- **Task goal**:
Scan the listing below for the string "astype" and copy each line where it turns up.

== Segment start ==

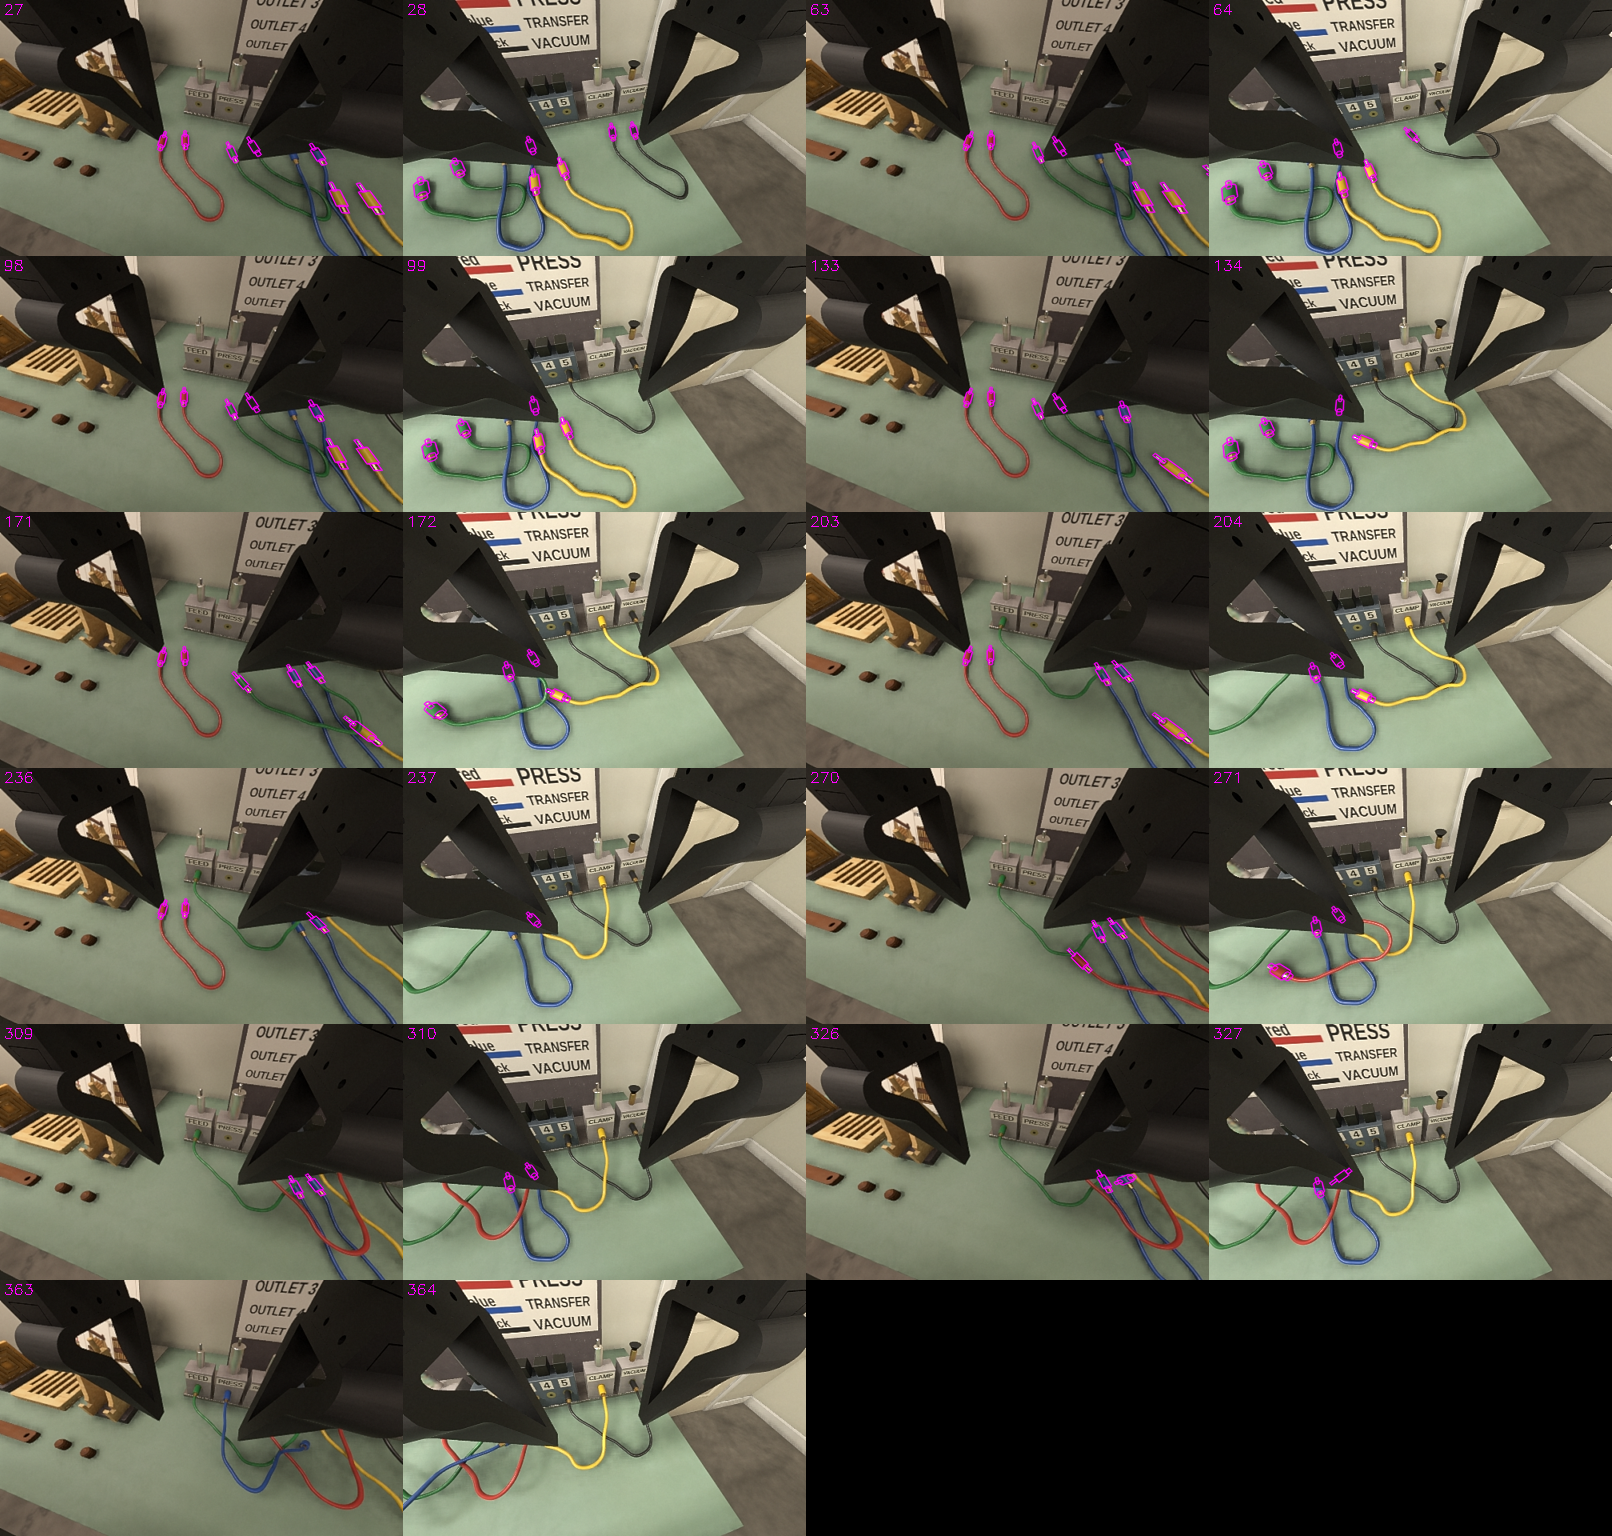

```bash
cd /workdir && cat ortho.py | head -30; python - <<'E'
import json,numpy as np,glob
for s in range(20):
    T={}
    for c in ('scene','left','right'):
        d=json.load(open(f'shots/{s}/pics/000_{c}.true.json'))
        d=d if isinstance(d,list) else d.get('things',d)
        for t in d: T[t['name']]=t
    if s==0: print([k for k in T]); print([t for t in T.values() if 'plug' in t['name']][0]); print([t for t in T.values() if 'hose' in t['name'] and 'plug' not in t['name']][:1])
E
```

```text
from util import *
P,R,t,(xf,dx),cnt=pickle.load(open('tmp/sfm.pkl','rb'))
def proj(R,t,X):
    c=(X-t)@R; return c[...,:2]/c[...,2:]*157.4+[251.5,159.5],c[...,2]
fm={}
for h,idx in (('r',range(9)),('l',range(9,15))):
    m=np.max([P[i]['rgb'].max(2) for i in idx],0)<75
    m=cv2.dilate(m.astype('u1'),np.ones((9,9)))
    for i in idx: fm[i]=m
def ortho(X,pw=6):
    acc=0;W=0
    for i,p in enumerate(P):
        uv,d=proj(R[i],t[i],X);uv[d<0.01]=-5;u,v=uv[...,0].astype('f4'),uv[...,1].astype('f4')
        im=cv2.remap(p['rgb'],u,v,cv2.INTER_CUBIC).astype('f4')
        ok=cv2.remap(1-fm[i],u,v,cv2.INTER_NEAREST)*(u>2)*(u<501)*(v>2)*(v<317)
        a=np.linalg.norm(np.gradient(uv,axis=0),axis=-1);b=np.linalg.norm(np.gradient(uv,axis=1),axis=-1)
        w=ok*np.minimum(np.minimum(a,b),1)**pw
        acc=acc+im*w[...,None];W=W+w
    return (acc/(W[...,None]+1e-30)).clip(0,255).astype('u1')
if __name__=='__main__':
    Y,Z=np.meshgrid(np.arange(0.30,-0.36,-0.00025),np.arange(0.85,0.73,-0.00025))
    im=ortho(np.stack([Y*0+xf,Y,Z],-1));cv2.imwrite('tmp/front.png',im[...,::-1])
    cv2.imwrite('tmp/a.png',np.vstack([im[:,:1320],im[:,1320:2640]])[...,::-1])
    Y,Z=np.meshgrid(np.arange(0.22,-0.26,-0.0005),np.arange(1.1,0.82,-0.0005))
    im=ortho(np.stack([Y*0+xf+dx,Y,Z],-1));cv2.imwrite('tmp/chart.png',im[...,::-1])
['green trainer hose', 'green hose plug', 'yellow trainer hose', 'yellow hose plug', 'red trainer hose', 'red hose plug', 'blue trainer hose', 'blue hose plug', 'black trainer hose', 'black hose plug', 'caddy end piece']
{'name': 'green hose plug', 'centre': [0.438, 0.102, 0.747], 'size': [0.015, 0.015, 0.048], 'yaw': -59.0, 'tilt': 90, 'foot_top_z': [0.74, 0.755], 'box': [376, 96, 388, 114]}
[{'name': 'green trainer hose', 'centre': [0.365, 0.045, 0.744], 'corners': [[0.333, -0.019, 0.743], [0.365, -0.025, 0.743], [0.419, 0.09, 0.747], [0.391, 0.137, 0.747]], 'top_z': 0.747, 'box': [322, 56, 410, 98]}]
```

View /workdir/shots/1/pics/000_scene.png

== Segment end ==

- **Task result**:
    m=cv2.dilate(m.astype('u1'),np.ones((9,9)))
        uv,d=proj(R[i],t[i],X);uv[d<0.01]=-5;u,v=uv[...,0].astype('f4'),uv[...,1].astype('f4')
        im=cv2.remap(p['rgb'],u,v,cv2.INTER_CUBIC).astype('f4')
    return (acc/(W[...,None]+1e-30)).clip(0,255).astype('u1')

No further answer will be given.